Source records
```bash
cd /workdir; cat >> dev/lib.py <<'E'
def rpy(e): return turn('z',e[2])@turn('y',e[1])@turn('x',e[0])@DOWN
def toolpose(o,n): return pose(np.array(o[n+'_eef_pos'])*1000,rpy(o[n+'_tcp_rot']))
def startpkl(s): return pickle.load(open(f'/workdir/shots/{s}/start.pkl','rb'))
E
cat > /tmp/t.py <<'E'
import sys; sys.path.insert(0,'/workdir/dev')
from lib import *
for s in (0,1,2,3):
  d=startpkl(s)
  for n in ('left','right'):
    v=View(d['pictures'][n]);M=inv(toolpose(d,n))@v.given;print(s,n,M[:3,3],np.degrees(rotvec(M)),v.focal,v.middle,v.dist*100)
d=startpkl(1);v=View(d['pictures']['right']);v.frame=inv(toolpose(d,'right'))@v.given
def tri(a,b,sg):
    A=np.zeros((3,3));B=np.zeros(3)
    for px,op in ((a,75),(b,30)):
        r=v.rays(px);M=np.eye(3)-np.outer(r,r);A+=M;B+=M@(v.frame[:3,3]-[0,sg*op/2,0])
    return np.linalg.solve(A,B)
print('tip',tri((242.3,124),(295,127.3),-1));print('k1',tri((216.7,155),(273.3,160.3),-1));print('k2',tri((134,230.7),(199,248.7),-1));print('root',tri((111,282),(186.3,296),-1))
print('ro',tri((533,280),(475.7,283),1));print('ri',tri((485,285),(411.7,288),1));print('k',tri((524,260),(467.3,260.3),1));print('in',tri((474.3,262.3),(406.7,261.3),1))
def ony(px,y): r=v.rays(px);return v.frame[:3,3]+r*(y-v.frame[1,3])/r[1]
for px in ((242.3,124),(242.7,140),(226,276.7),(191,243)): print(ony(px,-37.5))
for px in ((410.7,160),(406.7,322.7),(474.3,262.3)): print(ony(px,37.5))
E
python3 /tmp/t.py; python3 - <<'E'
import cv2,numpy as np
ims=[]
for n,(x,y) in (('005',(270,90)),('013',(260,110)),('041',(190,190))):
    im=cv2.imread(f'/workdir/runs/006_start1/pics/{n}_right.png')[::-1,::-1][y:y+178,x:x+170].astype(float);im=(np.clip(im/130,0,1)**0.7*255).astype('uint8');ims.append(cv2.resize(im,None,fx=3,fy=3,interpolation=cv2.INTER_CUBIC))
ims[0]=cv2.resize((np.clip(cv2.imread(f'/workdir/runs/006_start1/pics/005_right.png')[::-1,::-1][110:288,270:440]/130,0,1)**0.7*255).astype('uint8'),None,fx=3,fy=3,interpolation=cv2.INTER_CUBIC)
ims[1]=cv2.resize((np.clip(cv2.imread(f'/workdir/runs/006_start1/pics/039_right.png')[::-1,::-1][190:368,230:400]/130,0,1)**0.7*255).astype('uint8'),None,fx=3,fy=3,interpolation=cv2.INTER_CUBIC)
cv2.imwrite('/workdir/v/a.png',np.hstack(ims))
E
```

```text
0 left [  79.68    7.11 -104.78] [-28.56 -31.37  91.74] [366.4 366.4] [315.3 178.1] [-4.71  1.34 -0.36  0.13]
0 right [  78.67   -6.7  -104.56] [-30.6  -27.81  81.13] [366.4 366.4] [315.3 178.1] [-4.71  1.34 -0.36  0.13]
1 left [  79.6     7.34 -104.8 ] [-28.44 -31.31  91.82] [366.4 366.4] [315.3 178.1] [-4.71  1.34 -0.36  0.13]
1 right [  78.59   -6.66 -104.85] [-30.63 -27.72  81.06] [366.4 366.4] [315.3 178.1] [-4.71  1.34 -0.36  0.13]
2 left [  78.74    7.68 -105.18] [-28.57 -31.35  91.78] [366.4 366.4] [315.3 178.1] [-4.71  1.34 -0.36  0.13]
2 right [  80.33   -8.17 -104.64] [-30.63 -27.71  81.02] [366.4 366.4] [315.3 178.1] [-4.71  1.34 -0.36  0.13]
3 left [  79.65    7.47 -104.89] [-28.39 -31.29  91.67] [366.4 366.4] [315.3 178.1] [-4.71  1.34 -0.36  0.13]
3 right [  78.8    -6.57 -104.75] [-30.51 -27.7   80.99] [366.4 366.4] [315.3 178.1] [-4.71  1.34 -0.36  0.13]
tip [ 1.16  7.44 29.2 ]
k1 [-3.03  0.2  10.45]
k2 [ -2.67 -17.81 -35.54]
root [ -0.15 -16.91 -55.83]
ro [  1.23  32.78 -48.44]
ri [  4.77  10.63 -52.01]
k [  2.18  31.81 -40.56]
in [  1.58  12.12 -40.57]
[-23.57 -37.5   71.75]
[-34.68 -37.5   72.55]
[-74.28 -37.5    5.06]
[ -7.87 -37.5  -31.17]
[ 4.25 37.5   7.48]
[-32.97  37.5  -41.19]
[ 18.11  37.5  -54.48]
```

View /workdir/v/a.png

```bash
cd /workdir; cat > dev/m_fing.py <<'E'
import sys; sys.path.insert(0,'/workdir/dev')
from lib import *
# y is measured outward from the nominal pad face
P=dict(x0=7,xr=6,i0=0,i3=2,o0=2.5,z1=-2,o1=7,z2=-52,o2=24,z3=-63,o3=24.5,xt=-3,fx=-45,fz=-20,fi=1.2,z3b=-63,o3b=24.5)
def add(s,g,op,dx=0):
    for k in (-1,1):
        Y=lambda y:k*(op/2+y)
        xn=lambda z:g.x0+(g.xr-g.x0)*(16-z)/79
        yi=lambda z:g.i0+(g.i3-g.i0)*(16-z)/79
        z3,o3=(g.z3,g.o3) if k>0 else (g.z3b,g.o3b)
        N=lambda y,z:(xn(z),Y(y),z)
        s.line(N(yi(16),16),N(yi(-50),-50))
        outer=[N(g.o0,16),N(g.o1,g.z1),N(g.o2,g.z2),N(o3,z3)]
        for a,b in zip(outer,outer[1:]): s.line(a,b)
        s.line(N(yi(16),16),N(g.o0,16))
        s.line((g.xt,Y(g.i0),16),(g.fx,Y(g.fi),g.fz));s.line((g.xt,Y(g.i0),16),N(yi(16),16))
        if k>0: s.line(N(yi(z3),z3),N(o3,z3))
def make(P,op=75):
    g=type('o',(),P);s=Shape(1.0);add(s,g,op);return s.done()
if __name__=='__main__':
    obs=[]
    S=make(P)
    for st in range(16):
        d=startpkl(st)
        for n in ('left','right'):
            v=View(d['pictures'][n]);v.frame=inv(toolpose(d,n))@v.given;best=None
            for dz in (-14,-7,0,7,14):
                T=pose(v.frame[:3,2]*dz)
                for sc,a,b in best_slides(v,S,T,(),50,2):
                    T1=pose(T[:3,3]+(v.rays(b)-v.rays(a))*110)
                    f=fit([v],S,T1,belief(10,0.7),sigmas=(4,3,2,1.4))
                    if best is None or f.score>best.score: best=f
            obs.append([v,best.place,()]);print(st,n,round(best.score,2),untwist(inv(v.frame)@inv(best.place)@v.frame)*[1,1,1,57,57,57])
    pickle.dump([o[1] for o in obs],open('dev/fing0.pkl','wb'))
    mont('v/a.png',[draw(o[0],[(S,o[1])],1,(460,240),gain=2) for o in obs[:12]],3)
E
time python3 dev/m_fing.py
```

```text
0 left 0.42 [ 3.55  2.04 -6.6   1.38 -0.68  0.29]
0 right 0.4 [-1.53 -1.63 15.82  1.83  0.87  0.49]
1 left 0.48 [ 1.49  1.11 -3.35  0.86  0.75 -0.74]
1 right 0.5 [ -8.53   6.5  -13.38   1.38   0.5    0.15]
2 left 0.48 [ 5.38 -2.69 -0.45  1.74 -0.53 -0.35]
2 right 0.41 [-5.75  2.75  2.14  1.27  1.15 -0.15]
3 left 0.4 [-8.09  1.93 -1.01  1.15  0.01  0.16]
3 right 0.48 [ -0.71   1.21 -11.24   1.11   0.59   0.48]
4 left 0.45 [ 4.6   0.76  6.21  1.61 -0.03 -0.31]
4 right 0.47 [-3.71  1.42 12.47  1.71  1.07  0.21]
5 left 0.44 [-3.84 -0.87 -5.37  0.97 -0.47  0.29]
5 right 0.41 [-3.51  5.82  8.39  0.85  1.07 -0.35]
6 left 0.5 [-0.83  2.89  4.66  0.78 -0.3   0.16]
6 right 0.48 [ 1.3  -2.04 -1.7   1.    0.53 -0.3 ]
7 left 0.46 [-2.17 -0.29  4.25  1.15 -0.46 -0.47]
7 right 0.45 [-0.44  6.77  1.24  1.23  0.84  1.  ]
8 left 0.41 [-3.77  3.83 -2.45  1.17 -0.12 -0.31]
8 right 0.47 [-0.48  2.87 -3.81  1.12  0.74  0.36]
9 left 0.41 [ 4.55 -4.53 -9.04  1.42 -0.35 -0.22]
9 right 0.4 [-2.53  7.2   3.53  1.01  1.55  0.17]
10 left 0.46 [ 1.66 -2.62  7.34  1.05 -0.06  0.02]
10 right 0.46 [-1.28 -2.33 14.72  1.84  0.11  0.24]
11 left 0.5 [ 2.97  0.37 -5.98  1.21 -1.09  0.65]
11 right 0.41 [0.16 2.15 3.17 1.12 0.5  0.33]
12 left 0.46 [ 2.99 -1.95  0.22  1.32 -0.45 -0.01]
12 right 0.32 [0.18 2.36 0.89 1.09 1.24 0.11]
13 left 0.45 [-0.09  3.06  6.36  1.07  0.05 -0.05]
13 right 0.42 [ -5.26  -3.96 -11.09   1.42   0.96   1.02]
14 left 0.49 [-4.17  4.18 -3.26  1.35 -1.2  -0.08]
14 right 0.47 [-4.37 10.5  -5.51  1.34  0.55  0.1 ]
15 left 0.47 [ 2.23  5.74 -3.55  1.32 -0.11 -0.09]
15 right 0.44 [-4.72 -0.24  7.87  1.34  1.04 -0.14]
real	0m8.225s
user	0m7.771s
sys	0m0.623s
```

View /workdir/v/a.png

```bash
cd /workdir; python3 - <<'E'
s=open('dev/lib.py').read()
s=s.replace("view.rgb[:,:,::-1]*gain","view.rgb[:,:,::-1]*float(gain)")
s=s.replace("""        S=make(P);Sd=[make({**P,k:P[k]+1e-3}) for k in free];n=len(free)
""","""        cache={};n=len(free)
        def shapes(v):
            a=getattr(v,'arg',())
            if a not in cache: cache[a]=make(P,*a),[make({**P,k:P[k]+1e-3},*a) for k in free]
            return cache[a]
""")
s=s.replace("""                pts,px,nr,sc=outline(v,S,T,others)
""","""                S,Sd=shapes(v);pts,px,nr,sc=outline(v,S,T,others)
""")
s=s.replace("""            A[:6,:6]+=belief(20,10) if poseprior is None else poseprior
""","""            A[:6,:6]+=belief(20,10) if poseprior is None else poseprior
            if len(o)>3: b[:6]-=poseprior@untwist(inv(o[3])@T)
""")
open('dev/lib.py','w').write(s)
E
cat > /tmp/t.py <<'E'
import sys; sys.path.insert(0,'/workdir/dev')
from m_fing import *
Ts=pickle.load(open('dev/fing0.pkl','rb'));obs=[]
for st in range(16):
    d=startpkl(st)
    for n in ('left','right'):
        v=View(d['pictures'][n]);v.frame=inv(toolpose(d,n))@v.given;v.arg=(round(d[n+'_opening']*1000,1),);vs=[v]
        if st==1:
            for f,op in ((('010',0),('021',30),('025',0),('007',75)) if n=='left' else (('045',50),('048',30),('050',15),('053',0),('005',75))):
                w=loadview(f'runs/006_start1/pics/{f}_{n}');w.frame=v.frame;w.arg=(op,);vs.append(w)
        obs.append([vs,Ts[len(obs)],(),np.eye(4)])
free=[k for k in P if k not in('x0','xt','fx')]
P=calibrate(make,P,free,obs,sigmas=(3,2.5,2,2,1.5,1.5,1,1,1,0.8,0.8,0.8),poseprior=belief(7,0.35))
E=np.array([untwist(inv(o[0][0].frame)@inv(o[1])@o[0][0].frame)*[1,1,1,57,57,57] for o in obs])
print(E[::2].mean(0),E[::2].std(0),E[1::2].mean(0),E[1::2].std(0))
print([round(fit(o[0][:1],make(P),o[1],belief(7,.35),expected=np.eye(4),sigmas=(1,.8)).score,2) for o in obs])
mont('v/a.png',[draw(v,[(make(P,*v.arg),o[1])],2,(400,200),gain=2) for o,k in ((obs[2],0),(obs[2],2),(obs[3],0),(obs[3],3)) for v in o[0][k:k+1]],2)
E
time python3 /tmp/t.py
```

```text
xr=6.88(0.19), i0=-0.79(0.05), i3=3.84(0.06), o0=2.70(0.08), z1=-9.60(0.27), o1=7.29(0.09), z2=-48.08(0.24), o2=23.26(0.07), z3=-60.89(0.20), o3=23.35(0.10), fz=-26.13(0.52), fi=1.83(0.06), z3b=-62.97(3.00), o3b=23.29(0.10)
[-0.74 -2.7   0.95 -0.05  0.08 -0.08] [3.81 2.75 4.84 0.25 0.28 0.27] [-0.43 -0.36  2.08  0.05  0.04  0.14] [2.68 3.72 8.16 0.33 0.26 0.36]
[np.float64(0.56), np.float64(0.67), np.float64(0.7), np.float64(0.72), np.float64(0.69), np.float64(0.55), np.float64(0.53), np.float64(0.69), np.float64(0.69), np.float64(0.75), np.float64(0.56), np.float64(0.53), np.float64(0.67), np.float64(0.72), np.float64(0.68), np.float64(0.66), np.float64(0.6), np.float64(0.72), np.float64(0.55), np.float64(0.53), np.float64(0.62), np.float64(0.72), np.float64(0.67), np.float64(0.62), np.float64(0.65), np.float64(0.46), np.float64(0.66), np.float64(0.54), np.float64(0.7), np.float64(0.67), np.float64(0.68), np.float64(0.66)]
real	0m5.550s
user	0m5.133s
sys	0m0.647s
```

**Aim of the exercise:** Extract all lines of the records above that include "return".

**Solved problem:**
def rpy(e): return turn('z',e[2])@turn('y',e[1])@turn('x',e[0])@DOWN
def toolpose(o,n): return pose(np.array(o[n+'_eef_pos'])*1000,rpy(o[n+'_tcp_rot']))
def startpkl(s): return pickle.load(open(f'/workdir/shots/{s}/start.pkl','rb'))
    return np.linalg.solve(A,B)
def ony(px,y): r=v.rays(px);return v.frame[:3,3]+r*(y-v.frame[1,3])/r[1]
    g=type('o',(),P);s=Shape(1.0);add(s,g,op);return s.done()
            return cache[a]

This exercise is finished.